The 88-year-old US expatriate, who was first posted to Edmonton after completing his training in the US for military service abroad, settled in Canada in 1949 after discharge from the army and completion of his education. Fath believes that like any business, CA firms that ran afoul of the law were possibly afraid of losing their clients — no matter that these clients might be crooks. "When a client wants to do things with his statements that you can’t certify, the CA can’t lean over backwards too far. And obviously," he says, "we had a lot of people who fell right out of their chairs."

Fath remembers being taught that CAs, by necessity, had to maintain a far higher standard than the average employee without a professional designation. "They could not be compared to when it came to that trust and holding a higher moral standard, which was, in my day, a given for a CA." Fath recalls that in the 1940s ethical conduct was a rigorously applied concept pounded into every area of business study. "Perhaps the profession that is so well known for adapting to change had some trouble catching up to itself," he says. "But when the first warning bells — like the nonsense of the 1980s S&L crisis — were rung, someone should have awakened. We’re only now coming out from under." Despite the scandals, he still believes CAs have largely maintained their positions as persons of integrity.

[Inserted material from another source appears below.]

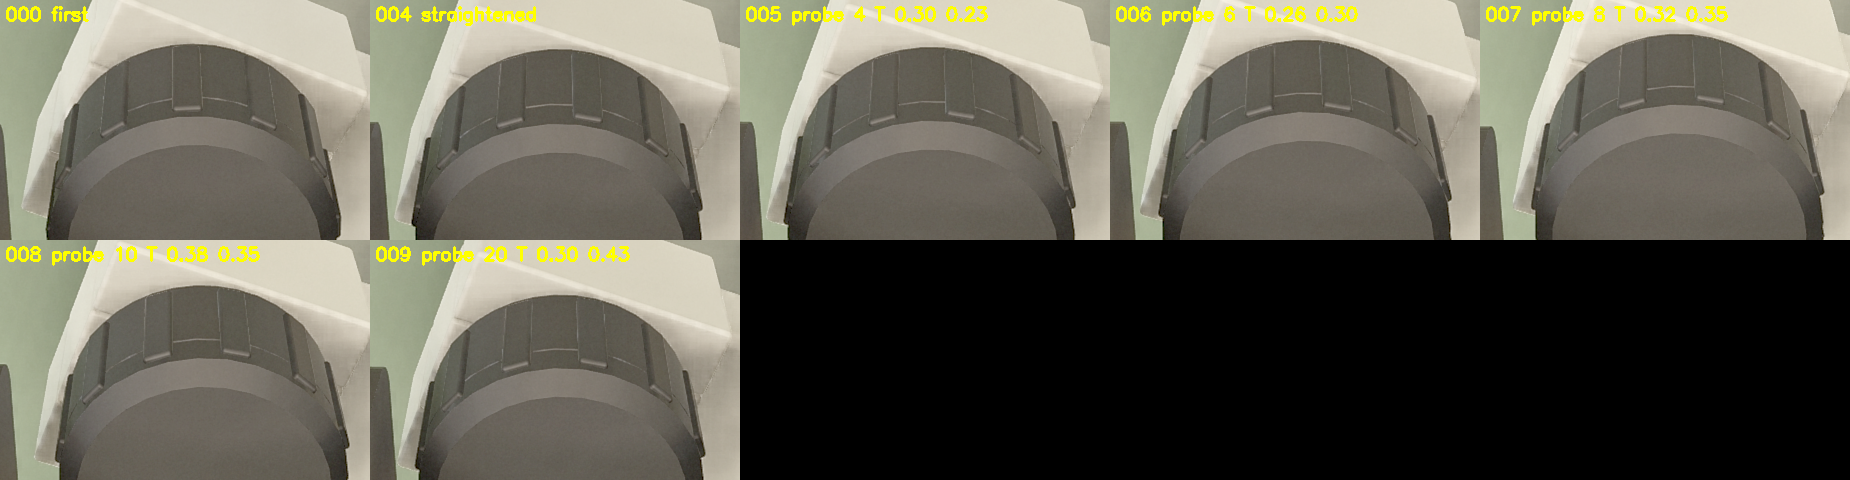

For Fath, part of the solution and a springboard into the 21st century was the proposed CA/CMA merger. It seemed a radical idea, but one he was willing to embrace. From an old-school CA, the willingness to accept such extraordinary change is quite something, he agrees. Although, as a past president of the Edmonton chapter of the Society of Industrial and Management Accountants, now the CMA, his concern over the hegemony of the CA gold-standard may not have been as great as his contemporaries’. "The issue was customer satisfaction, putting a united front for the accounting profession to clients and the kind of controls and competitive advantage over other professions the merger hoped to provide," he says. "Instead, it came down to pride and ego. They just couldn’t get agreement that there could be any equivalent to the CA."

That such a radical change could be contemplated crystallizes for Fox the extraordinary transformation of the profession since the 1930s. "The only thing that’s remained the same in all this time," he says, "is that a debit is a debit and a credit a credit. If I didn’t take about five courses a year, I’d be totally out of it. I sure wish I’d be around for a while longer to see what else is in store for the profession."

Fox, like the others, has no immediate plans to retire. "Accounting is really a hobby for me now; besides, I have no other talents," he says. "I can’t imagine what I’d do." Fath’s wife of 61 years, Mary, supports her husband’s decision to keep working. "It’s a good thing that he keeps actively involved in business and community," she says. "It’s important to remain active, to read and keep abreast of changes in the world."

"A person has to have a place to go and has to have commitments," agrees Burke. "As long as you are in a position to provide the expertise clients require and clients are satisfied with your advice and performance, it becomes a matter of service to yourself and your clients." He enjoys the workplace interactions with the "young people" who work at Burke Cantor, and as he puts it: "I enjoy the association with younger people who are interested in the accounting field."

Pope also sees his work as a special calling, as well as a reason for his continued longevity. "Accounting is a unique profession," he says, "in that, at our age, a lot of clients become trusted friends and you feel obliged to continue to guide them. People do start to deteriorate, and they rely that much more on you. It’s hard to let go."